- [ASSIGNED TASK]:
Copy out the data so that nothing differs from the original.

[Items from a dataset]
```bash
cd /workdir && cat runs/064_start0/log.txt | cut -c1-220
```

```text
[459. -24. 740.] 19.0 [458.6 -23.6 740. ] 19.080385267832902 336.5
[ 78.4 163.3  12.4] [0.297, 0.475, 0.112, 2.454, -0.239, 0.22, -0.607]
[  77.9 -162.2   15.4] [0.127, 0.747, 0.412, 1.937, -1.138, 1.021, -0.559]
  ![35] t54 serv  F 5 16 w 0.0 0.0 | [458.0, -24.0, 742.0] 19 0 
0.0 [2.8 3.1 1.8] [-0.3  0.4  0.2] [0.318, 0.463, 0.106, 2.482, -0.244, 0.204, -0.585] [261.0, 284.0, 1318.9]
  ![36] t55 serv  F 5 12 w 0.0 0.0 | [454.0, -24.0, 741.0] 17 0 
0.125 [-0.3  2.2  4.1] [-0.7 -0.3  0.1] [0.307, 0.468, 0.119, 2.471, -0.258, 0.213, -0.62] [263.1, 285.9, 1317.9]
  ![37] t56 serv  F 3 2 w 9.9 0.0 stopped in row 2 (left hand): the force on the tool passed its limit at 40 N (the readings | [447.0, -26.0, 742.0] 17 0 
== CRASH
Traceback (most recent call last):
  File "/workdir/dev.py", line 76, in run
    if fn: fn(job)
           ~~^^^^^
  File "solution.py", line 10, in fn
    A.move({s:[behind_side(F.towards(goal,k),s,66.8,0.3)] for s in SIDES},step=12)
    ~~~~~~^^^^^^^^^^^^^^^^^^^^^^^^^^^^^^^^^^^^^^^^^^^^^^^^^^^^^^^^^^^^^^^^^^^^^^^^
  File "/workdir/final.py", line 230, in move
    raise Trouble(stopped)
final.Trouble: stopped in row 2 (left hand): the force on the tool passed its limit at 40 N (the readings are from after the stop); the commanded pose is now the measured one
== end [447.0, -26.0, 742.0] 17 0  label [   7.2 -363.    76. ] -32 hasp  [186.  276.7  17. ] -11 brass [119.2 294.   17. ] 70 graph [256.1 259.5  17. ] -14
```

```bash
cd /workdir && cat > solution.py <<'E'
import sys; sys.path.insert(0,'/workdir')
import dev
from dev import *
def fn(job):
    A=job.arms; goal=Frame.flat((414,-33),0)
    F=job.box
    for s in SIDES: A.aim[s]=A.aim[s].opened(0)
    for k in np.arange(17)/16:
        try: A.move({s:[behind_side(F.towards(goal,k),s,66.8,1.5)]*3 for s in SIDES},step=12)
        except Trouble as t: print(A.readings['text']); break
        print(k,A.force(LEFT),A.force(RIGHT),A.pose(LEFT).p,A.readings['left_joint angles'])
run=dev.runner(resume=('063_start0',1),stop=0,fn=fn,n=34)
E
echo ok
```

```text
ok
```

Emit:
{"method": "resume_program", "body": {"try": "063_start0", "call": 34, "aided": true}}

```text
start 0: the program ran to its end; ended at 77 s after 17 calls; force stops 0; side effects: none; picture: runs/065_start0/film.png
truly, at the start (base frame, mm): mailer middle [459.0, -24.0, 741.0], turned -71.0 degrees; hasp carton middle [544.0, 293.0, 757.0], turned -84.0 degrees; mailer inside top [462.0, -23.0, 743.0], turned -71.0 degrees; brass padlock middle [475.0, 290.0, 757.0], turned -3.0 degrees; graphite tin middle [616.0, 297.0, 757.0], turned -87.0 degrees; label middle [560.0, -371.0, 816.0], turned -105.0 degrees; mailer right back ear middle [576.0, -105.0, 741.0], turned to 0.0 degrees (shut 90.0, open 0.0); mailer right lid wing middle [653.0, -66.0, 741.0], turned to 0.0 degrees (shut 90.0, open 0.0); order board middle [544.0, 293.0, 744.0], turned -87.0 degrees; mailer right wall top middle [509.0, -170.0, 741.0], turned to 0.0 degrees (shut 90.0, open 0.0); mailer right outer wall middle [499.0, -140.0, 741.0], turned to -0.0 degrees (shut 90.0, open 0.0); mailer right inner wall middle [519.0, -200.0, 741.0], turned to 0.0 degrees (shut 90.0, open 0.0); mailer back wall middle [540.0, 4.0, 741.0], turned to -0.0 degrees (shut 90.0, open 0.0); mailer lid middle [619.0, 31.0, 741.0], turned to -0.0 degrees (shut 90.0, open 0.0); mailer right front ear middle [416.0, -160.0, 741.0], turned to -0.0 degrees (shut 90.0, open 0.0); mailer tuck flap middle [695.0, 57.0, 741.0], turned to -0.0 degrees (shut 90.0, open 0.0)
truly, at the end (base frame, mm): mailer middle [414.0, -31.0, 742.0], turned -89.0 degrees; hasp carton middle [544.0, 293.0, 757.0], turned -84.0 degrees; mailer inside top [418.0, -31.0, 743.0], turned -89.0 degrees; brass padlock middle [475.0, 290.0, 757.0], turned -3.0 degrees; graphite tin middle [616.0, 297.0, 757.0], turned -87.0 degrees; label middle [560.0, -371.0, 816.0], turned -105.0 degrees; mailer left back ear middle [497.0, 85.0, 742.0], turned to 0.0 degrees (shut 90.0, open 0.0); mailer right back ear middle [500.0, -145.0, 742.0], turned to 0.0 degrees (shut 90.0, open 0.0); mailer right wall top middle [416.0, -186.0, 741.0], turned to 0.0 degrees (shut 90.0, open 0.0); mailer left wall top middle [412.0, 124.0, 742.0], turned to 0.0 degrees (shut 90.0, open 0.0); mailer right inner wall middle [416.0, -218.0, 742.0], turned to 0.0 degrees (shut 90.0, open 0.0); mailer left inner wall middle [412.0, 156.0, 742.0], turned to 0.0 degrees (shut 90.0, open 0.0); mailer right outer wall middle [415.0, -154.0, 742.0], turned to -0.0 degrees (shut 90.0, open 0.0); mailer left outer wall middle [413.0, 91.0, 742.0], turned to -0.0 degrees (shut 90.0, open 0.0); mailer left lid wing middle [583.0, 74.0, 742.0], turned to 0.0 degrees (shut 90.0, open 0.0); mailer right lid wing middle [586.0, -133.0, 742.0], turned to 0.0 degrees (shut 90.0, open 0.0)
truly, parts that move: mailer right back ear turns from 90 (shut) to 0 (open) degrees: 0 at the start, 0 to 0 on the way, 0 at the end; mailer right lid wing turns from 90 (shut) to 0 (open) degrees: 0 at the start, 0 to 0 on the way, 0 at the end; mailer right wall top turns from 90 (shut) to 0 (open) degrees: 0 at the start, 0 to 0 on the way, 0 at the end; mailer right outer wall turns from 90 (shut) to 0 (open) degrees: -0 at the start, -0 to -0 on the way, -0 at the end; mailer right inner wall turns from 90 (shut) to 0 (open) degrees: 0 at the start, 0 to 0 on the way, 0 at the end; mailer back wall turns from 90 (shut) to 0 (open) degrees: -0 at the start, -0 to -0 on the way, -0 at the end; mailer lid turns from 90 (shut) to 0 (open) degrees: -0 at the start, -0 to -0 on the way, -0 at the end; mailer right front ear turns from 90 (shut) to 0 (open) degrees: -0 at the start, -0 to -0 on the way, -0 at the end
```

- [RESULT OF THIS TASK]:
```bash
cd /workdir && cat runs/064_start0/log.txt | cut -c1-220
```

```text
[459. -24. 740.] 19.0 [458.6 -23.6 740. ] 19.080385267832902 336.5
[ 78.4 163.3  12.4] [0.297, 0.475, 0.112, 2.454, -0.239, 0.22, -0.607]
[  77.9 -162.2   15.4] [0.127, 0.747, 0.412, 1.937, -1.138, 1.021, -0.559]
  ![35] t54 serv  F 5 16 w 0.0 0.0 | [458.0, -24.0, 742.0] 19 0 
0.0 [2.8 3.1 1.8] [-0.3  0.4  0.2] [0.318, 0.463, 0.106, 2.482, -0.244, 0.204, -0.585] [261.0, 284.0, 1318.9]
  ![36] t55 serv  F 5 12 w 0.0 0.0 | [454.0, -24.0, 741.0] 17 0 
0.125 [-0.3  2.2  4.1] [-0.7 -0.3  0.1] [0.307, 0.468, 0.119, 2.471, -0.258, 0.213, -0.62] [263.1, 285.9, 1317.9]
  ![37] t56 serv  F 3 2 w 9.9 0.0 stopped in row 2 (left hand): the force on the tool passed its limit at 40 N (the readings | [447.0, -26.0, 742.0] 17 0 
== CRASH
Traceback (most recent call last):
  File "/workdir/dev.py", line 76, in run
    if fn: fn(job)
           ~~^^^^^
  File "solution.py", line 10, in fn
    A.move({s:[behind_side(F.towards(goal,k),s,66.8,0.3)] for s in SIDES},step=12)
    ~~~~~~^^^^^^^^^^^^^^^^^^^^^^^^^^^^^^^^^^^^^^^^^^^^^^^^^^^^^^^^^^^^^^^^^^^^^^^^
  File "/workdir/final.py", line 230, in move
    raise Trouble(stopped)
final.Trouble: stopped in row 2 (left hand): the force on the tool passed its limit at 40 N (the readings are from after the stop); the commanded pose is now the measured one
== end [447.0, -26.0, 742.0] 17 0  label [   7.2 -363.    76. ] -32 hasp  [186.  276.7  17. ] -11 brass [119.2 294.   17. ] 70 graph [256.1 259.5  17. ] -14
```

```bash
cd /workdir && cat > solution.py <<'E'
import sys; sys.path.insert(0,'/workdir')
import dev
from dev import *
def fn(job):
    A=job.arms; goal=Frame.flat((414,-33),0)
    F=job.box
    for s in SIDES: A.aim[s]=A.aim[s].opened(0)
    for k in np.arange(17)/16:
        try: A.move({s:[behind_side(F.towards(goal,k),s,66.8,1.5)]*3 for s in SIDES},step=12)
        except Trouble as t: print(A.readings['text']); break
        print(k,A.force(LEFT),A.force(RIGHT),A.pose(LEFT).p,A.readings['left_joint angles'])
run=dev.runner(resume=('063_start0',1),stop=0,fn=fn,n=34)
E
echo ok
```

```text
ok
```

Emit:
{"method": "resume_program", "body": {"try": "063_start0", "call": 34, "aided": true}}

```text
start 0: the program ran to its end; ended at 77 s after 17 calls; force stops 0; side effects: none; picture: runs/065_start0/film.png
truly, at the start (base frame, mm): mailer middle [459.0, -24.0, 741.0], turned -71.0 degrees; hasp carton middle [544.0, 293.0, 757.0], turned -84.0 degrees; mailer inside top [462.0, -23.0, 743.0], turned -71.0 degrees; brass padlock middle [475.0, 290.0, 757.0], turned -3.0 degrees; graphite tin middle [616.0, 297.0, 757.0], turned -87.0 degrees; label middle [560.0, -371.0, 816.0], turned -105.0 degrees; mailer right back ear middle [576.0, -105.0, 741.0], turned to 0.0 degrees (shut 90.0, open 0.0); mailer right lid wing middle [653.0, -66.0, 741.0], turned to 0.0 degrees (shut 90.0, open 0.0); order board middle [544.0, 293.0, 744.0], turned -87.0 degrees; mailer right wall top middle [509.0, -170.0, 741.0], turned to 0.0 degrees (shut 90.0, open 0.0); mailer right outer wall middle [499.0, -140.0, 741.0], turned to -0.0 degrees (shut 90.0, open 0.0); mailer right inner wall middle [519.0, -200.0, 741.0], turned to 0.0 degrees (shut 90.0, open 0.0); mailer back wall middle [540.0, 4.0, 741.0], turned to -0.0 degrees (shut 90.0, open 0.0); mailer lid middle [619.0, 31.0, 741.0], turned to -0.0 degrees (shut 90.0, open 0.0); mailer right front ear middle [416.0, -160.0, 741.0], turned to -0.0 degrees (shut 90.0, open 0.0); mailer tuck flap middle [695.0, 57.0, 741.0], turned to -0.0 degrees (shut 90.0, open 0.0)
truly, at the end (base frame, mm): mailer middle [414.0, -31.0, 742.0], turned -89.0 degrees; hasp carton middle [544.0, 293.0, 757.0], turned -84.0 degrees; mailer inside top [418.0, -31.0, 743.0], turned -89.0 degrees; brass padlock middle [475.0, 290.0, 757.0], turned -3.0 degrees; graphite tin middle [616.0, 297.0, 757.0], turned -87.0 degrees; label middle [560.0, -371.0, 816.0], turned -105.0 degrees; mailer left back ear middle [497.0, 85.0, 742.0], turned to 0.0 degrees (shut 90.0, open 0.0); mailer right back ear middle [500.0, -145.0, 742.0], turned to 0.0 degrees (shut 90.0, open 0.0); mailer right wall top middle [416.0, -186.0, 741.0], turned to 0.0 degrees (shut 90.0, open 0.0); mailer left wall top middle [412.0, 124.0, 742.0], turned to 0.0 degrees (shut 90.0, open 0.0); mailer right inner wall middle [416.0, -218.0, 742.0], turned to 0.0 degrees (shut 90.0, open 0.0); mailer left inner wall middle [412.0, 156.0, 742.0], turned to 0.0 degrees (shut 90.0, open 0.0); mailer right outer wall middle [415.0, -154.0, 742.0], turned to -0.0 degrees (shut 90.0, open 0.0); mailer left outer wall middle [413.0, 91.0, 742.0], turned to -0.0 degrees (shut 90.0, open 0.0); mailer left lid wing middle [583.0, 74.0, 742.0], turned to 0.0 degrees (shut 90.0, open 0.0); mailer right lid wing middle [586.0, -133.0, 742.0], turned to 0.0 degrees (shut 90.0, open 0.0)
truly, parts that move: mailer right back ear turns from 90 (shut) to 0 (open) degrees: 0 at the start, 0 to 0 on the way, 0 at the end; mailer right lid wing turns from 90 (shut) to 0 (open) degrees: 0 at the start, 0 to 0 on the way, 0 at the end; mailer right wall top turns from 90 (shut) to 0 (open) degrees: 0 at the start, 0 to 0 on the way, 0 at the end; mailer right outer wall turns from 90 (shut) to 0 (open) degrees: -0 at the start, -0 to -0 on the way, -0 at the end; mailer right inner wall turns from 90 (shut) to 0 (open) degrees: 0 at the start, 0 to 0 on the way, 0 at the end; mailer back wall turns from 90 (shut) to 0 (open) degrees: -0 at the start, -0 to -0 on the way, -0 at the end; mailer lid turns from 90 (shut) to 0 (open) degrees: -0 at the start, -0 to -0 on the way, -0 at the end; mailer right front ear turns from 90 (shut) to 0 (open) degrees: -0 at the start, -0 to -0 on the way, -0 at the end
```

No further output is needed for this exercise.